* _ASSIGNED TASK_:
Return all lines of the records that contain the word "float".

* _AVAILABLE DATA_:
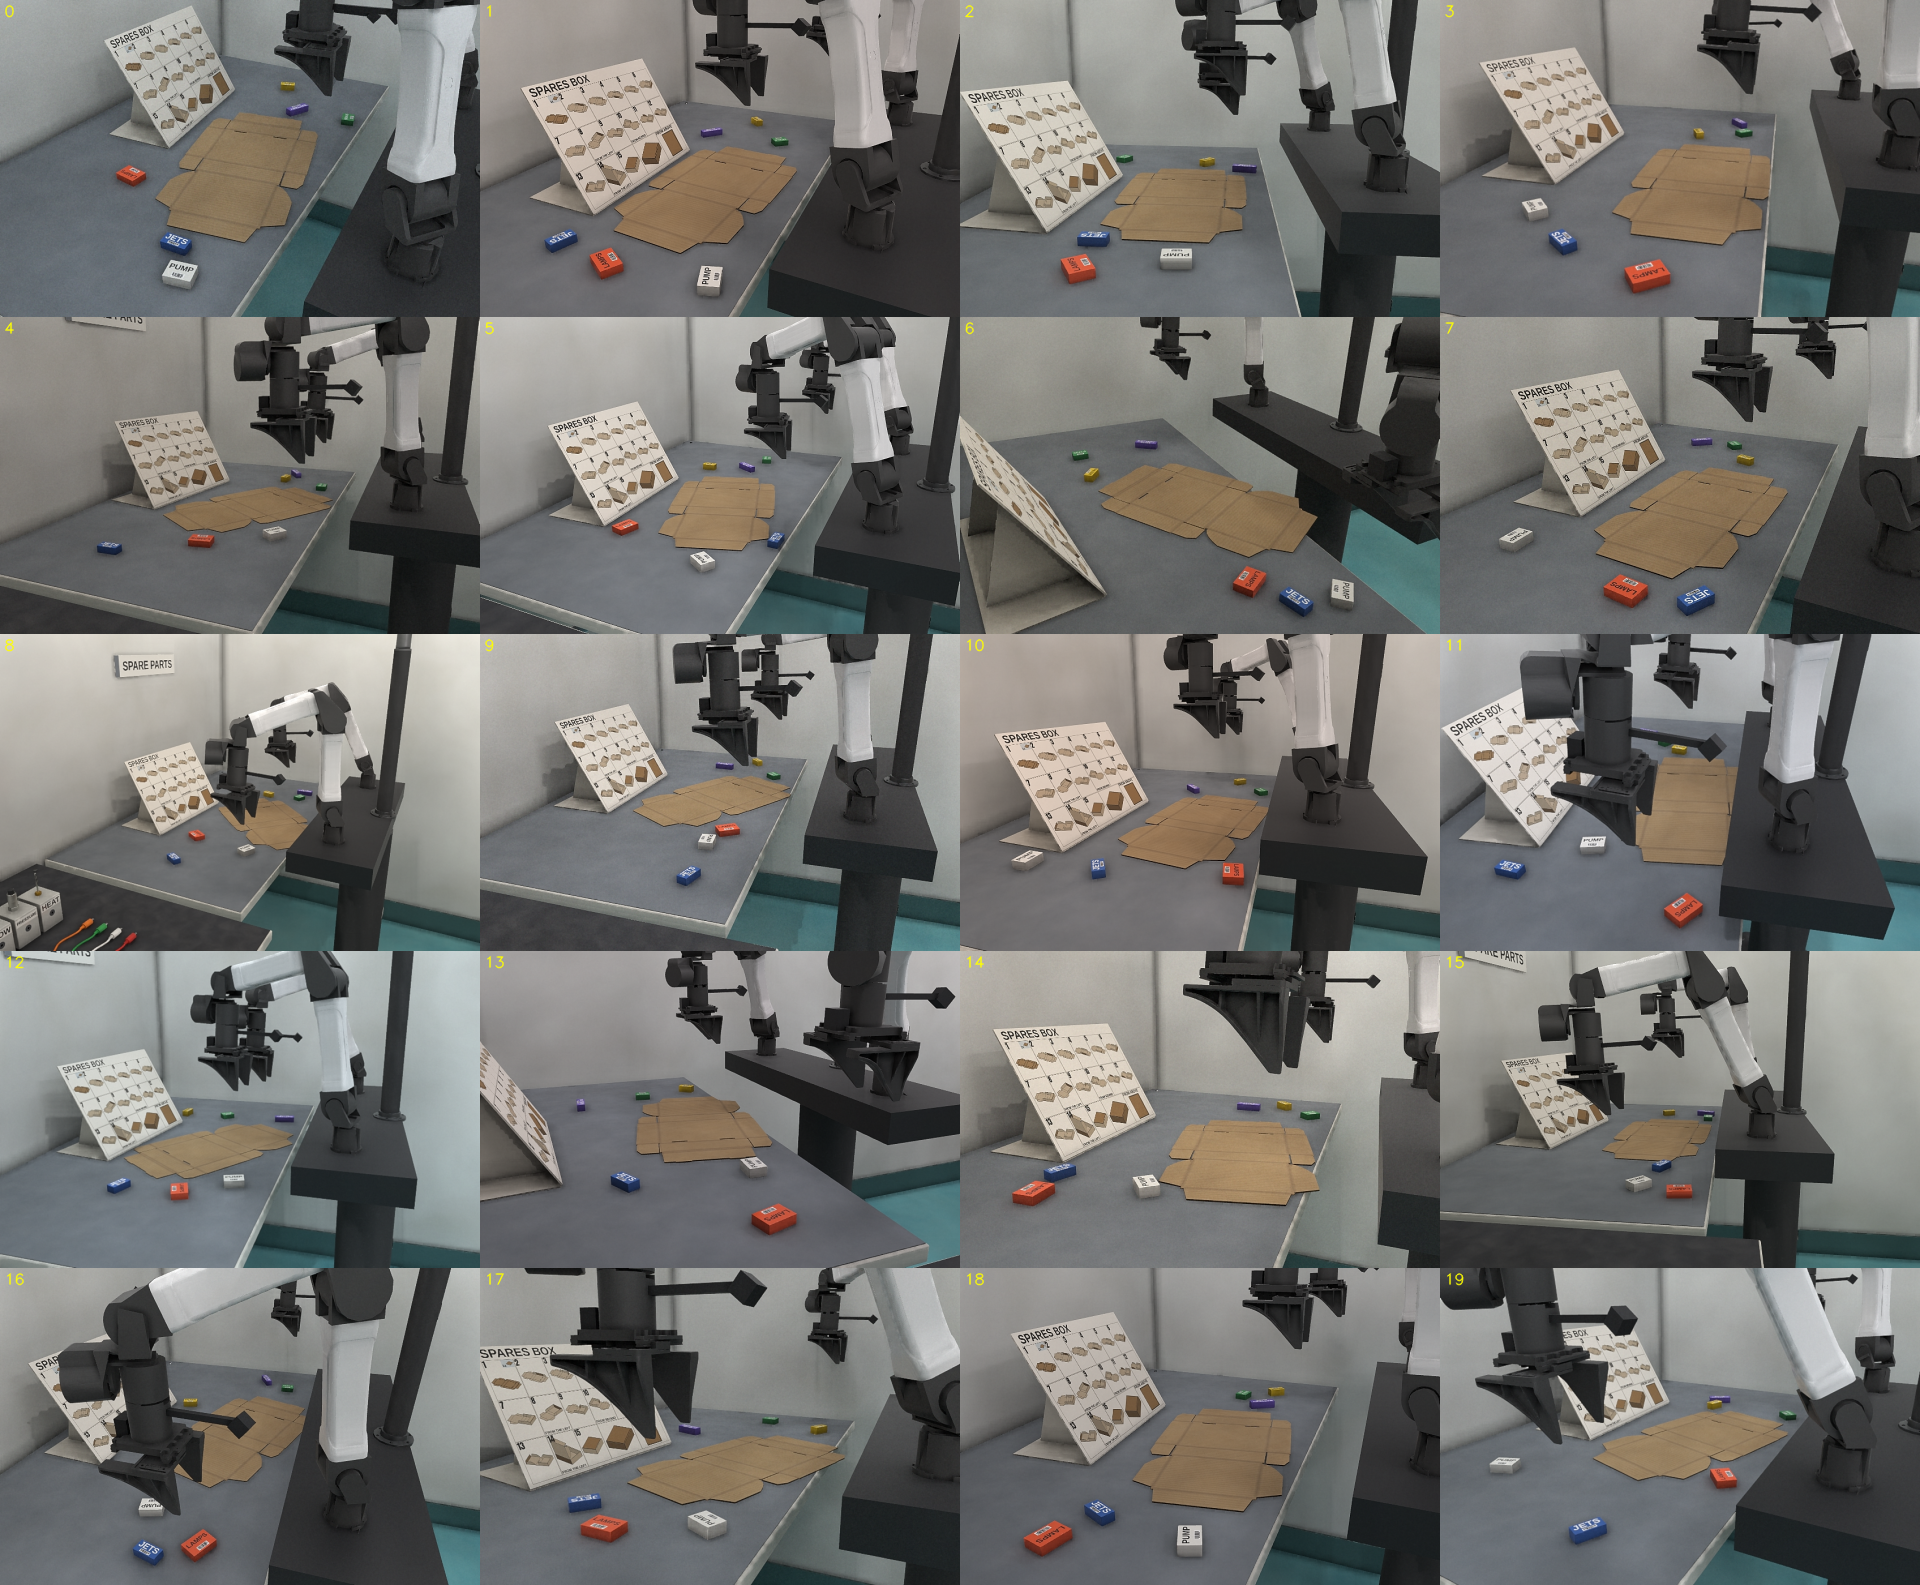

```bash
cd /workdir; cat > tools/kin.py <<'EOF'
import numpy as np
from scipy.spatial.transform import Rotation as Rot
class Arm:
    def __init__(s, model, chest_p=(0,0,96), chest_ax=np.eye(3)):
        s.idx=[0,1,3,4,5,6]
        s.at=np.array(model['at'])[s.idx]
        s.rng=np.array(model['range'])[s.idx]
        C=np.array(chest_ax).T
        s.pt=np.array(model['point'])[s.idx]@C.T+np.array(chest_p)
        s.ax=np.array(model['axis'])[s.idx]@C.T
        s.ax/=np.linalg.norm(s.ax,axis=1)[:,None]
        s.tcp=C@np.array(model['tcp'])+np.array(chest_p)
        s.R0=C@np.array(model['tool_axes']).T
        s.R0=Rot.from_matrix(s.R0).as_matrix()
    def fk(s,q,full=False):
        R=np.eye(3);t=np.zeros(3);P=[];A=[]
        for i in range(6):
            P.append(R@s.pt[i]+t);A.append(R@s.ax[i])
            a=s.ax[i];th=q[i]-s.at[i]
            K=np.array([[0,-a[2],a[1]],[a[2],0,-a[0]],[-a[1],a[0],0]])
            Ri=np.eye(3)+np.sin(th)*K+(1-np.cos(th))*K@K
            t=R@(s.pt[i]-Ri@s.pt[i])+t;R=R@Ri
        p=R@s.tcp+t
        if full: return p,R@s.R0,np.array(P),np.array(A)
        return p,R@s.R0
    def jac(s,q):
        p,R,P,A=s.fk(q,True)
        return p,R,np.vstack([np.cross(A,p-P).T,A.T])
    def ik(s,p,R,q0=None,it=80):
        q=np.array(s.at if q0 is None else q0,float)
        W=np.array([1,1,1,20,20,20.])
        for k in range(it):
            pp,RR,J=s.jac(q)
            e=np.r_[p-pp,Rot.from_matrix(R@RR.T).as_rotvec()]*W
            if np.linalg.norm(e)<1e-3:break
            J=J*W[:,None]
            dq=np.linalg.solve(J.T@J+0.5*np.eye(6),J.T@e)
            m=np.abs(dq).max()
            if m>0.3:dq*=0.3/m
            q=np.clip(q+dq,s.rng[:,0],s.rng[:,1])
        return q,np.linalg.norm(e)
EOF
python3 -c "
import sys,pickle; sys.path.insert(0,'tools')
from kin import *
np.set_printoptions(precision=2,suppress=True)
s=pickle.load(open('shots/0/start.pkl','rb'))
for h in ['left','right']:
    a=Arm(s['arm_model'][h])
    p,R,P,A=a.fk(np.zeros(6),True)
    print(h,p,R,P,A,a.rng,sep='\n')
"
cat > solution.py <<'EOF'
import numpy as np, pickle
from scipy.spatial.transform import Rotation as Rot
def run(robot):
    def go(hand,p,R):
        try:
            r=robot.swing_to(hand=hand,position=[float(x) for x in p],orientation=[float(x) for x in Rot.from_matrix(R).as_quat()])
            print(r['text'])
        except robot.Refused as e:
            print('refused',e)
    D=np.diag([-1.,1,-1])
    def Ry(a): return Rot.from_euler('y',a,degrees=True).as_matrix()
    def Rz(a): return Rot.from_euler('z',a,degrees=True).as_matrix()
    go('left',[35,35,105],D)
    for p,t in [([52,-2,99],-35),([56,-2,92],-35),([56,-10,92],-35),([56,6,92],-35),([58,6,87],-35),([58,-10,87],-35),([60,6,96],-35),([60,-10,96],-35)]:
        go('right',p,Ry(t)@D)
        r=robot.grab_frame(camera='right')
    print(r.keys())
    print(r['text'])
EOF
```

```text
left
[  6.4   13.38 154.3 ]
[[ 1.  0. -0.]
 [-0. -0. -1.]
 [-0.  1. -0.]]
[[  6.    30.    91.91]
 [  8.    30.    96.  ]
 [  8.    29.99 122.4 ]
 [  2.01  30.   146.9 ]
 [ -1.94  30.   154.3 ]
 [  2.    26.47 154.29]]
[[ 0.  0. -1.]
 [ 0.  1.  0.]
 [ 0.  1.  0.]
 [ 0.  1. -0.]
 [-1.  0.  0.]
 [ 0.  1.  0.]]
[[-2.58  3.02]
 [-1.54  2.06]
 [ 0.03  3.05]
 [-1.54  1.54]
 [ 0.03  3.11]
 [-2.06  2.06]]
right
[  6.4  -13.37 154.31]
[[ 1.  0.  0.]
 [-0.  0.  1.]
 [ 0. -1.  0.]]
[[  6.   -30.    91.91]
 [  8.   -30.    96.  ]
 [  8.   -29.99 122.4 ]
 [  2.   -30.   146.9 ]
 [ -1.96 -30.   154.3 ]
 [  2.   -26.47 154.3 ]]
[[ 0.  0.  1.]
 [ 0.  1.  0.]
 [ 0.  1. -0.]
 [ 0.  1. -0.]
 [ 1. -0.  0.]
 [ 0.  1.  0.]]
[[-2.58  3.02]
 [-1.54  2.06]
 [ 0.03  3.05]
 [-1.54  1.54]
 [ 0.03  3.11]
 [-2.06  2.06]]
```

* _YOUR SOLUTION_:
        q=np.array(s.at if q0 is None else q0,float)
            r=robot.swing_to(hand=hand,position=[float(x) for x in p],orientation=[float(x) for x in Rot.from_matrix(R).as_quat()])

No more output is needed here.